By Howard Roddie, Senior Supply Chain Consultant (@HowardRoddie)
Water. It’s the ultimate commodity1.
We drink it. Sometimes raw, from a tap, well or stream. Sometimes it sparkles in fancy bottles from fashionable springs in distant countries. Other times we walk miles to collect a murky liquid from an unreliable source.
We drink it in other ways too, in beer, tea, coffee and coke. Even whisper it, in whiskey, sometimes as ice. We wash , process and cook our food with it. We quench the thirst of the crops and animals.
Oh, and we bathe in it. We wash our clothes in it and just about everything we make needs it.
But water is scarce. Everywhere. In the UK, droughts are becoming more prevalent and more critical at the same time as usage increases and climate becomes less predictable.
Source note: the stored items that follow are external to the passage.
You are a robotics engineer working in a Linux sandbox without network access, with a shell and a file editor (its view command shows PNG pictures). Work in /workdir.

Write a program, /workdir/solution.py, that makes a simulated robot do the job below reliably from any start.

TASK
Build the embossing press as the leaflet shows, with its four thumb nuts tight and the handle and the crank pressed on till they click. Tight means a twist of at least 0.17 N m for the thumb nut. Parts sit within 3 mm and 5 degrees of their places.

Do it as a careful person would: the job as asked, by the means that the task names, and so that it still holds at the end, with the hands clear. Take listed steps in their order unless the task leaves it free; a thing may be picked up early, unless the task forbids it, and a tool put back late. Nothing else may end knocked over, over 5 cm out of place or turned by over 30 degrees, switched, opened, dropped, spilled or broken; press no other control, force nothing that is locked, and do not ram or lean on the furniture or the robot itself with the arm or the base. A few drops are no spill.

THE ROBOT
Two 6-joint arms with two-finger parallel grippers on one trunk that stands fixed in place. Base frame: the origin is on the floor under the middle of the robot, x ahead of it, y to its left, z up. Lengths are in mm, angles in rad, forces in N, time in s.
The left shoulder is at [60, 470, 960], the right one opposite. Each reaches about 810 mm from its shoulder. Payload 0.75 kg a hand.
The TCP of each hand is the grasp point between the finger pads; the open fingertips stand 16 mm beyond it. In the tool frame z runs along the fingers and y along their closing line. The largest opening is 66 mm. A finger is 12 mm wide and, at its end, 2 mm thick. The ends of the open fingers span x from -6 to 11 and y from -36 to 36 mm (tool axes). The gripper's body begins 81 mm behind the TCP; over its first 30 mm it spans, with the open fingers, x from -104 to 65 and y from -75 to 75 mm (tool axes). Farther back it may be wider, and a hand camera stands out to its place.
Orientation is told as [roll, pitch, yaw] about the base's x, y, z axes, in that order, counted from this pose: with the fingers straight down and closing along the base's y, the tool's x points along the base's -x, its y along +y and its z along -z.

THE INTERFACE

In Africa, it can be a matter of life or death.
I don’t think I’m saying anything you don’t know, but the question is, why am I saying it here? Well, if you haven’t already guessed, the answer is supply and demand. It’s what we manage and balance in the supply chain.
Typically, we’re asked to manage multiple SKU’s with their different streams of demand, often hundreds of thousands of nodes, sometimes millions. But the same principles apply to a single central SKU.
Now imagine if we could accurately model demand for water and we knew the stocks of our reservoirs…Imagine if we had middle, upside and downside for our rainfall and other supplies and we could scenario plan…
The thing is, here at FuturMaster, we’ve already done it. Not for water, but for other big commodities. Water is no different. Want to know when you’ll have a shortage or a glut? Want to weigh up the best options for usage in both situations? Want to know when and where to build that crucial extra de-sal plant or how to factor in changing groundwater levels? Then maybe you should talk to us. We want to help.
[1] OK, oxygen is probably more ultimate, and so is sunshine… But both of those require blue sky thinking.